Paramentenmeister hat geschrieben:
Freitag 27. Oktober 2017, 06:26

Ich suche aufgrund meiner Berufung eine Ordensgemeinschaft, bevorzugt alter Orden mit monastischer Spiritualität. Diesbezüglich kam ich auch auf die OCistler. Mir sagt vom äußsren schein die Abtei Marienstatt eigentlich gut zu, würde aber vorab schon gerne von Ihnen, sehr verehrte Mitforanden einige Informationen beziehen. Ich weiß kaum etwas wie dieses Kloster ausgerichtet ist, obwohl ich bisher einige Zeit darauf verwendet habe, Informationen zu finden. Allerdings weiß ich von einem befreundeten Seminaristen, dass immmer wieder Novizen dIe Abtei verlassen.

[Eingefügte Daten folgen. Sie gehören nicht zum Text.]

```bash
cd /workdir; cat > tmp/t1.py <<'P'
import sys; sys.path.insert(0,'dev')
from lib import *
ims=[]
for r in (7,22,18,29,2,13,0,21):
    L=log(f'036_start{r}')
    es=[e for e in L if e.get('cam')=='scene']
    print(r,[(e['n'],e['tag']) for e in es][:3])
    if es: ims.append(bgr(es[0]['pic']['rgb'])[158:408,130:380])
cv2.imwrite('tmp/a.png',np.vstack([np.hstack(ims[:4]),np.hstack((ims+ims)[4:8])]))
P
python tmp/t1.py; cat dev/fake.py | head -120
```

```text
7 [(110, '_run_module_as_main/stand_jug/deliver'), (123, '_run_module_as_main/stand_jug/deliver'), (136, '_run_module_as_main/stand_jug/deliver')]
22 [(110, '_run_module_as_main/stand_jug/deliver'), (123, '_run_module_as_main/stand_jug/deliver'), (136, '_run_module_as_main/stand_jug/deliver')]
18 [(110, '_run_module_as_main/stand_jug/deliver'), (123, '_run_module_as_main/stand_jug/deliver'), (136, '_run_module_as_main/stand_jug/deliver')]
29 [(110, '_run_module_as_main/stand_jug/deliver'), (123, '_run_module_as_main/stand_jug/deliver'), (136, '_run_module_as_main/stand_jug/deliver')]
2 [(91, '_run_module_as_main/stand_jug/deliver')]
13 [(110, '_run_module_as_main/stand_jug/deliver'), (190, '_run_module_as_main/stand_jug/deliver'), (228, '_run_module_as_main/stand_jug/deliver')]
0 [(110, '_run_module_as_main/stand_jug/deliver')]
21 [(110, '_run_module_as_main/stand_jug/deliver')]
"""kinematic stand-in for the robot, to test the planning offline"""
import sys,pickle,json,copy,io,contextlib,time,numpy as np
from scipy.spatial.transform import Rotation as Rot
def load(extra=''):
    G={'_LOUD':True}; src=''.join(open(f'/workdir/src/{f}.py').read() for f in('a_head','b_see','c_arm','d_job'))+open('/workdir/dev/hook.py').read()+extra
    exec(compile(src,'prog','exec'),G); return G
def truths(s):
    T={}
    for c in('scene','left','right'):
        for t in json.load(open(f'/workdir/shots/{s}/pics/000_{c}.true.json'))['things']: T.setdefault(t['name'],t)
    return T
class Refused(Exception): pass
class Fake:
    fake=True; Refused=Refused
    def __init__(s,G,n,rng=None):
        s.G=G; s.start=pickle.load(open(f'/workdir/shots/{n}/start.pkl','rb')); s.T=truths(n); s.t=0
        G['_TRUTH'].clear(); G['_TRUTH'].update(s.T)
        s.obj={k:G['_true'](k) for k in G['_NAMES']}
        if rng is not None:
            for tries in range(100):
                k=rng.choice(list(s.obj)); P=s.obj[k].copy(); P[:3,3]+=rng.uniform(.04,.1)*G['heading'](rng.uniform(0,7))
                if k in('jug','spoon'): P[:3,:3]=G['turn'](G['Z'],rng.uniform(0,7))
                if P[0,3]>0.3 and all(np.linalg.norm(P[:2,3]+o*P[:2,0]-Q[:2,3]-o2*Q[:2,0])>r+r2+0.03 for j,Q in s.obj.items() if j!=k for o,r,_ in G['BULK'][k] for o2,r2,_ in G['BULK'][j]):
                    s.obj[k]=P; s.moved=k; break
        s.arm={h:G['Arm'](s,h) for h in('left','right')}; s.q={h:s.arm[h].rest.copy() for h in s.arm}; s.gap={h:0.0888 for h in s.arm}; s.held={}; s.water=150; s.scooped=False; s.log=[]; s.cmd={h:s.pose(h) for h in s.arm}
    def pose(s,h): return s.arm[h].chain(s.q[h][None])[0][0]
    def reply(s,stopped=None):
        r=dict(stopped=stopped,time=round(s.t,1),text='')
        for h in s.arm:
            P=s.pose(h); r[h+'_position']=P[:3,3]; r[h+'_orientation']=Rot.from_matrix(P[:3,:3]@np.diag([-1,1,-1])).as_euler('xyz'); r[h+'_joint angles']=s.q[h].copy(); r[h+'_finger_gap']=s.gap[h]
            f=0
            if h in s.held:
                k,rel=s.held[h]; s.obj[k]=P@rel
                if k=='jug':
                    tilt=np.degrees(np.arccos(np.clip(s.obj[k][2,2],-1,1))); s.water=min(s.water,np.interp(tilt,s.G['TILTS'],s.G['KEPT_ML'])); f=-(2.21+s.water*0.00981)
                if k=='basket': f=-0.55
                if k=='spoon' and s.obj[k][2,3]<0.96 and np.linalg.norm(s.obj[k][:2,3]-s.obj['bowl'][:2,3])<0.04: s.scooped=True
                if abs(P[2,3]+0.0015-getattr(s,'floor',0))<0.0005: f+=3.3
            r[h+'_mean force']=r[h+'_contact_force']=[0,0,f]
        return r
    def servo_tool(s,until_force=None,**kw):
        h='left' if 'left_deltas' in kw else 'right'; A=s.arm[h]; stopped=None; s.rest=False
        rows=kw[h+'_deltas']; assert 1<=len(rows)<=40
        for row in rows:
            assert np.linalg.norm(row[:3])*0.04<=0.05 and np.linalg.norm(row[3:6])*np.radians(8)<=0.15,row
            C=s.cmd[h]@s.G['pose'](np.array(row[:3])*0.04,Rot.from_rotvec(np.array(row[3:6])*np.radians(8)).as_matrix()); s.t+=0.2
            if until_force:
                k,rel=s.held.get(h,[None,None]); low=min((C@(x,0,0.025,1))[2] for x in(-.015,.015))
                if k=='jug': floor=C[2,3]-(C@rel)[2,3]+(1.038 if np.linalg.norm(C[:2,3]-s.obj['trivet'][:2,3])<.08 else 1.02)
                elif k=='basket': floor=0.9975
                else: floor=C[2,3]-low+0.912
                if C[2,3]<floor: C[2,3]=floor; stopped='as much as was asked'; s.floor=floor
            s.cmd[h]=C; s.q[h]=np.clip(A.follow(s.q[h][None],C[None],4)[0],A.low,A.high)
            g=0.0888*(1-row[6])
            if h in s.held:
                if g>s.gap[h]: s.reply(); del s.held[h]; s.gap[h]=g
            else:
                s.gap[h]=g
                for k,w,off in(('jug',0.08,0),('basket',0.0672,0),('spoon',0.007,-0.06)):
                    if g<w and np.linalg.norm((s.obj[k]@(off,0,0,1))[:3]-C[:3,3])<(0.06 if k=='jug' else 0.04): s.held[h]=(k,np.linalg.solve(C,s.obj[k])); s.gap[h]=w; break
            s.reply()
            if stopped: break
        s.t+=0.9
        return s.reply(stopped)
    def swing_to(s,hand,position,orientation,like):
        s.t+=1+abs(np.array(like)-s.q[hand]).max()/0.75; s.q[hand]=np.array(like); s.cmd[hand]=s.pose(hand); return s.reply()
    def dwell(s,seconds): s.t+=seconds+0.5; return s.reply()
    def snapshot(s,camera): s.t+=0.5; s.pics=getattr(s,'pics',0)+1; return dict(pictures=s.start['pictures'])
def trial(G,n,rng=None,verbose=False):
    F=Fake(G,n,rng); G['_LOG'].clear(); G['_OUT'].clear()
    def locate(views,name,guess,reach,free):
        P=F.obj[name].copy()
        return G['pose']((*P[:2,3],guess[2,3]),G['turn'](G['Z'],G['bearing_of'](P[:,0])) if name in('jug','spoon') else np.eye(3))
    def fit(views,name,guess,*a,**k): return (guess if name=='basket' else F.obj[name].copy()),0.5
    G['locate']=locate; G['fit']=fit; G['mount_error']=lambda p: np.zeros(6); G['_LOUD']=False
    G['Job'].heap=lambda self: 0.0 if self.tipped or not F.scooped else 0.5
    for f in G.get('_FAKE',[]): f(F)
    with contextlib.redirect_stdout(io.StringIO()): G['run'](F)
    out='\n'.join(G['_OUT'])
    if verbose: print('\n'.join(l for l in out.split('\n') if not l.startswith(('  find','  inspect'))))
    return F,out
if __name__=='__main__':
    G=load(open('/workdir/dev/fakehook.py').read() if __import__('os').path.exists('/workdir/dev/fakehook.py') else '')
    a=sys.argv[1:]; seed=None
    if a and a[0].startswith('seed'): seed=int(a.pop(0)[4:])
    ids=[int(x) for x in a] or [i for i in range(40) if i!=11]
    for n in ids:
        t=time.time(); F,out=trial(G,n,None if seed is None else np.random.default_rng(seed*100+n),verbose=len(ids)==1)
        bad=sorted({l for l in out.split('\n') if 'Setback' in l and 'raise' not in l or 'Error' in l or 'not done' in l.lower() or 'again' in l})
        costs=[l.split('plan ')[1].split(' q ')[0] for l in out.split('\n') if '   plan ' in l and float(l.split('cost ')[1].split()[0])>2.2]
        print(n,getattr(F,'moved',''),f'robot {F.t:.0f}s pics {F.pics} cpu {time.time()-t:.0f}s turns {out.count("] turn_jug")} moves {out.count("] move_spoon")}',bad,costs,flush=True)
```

Dass Novizen ein Kloster verlassen kommt überall vor und auch vermehrt, man geht davon aus, dass ungefähr die Hälfte der Ordensleute ein Kloster vor der ewigen Profess verlässt. Nimm dies also nicht so schlimm. Wenn du dieses Kloster als deinen Weg erkennst, dann wähle es.
Und der Grund dafür, dass man geht, liegt oft in geistlichen Kämpfen; kurz vor der Profess, kurz vor der ewigen Profess. Die sind bei einigen so heftig, dass sie sich nicht würdig fühlen.

Übrigens: Es kommt inzwischen auch immer häufiger vor, dass Leute kurz vor der Ehe einen Rückzieher machen.
Ich bin gerne katholisch, mit Leib und Seele!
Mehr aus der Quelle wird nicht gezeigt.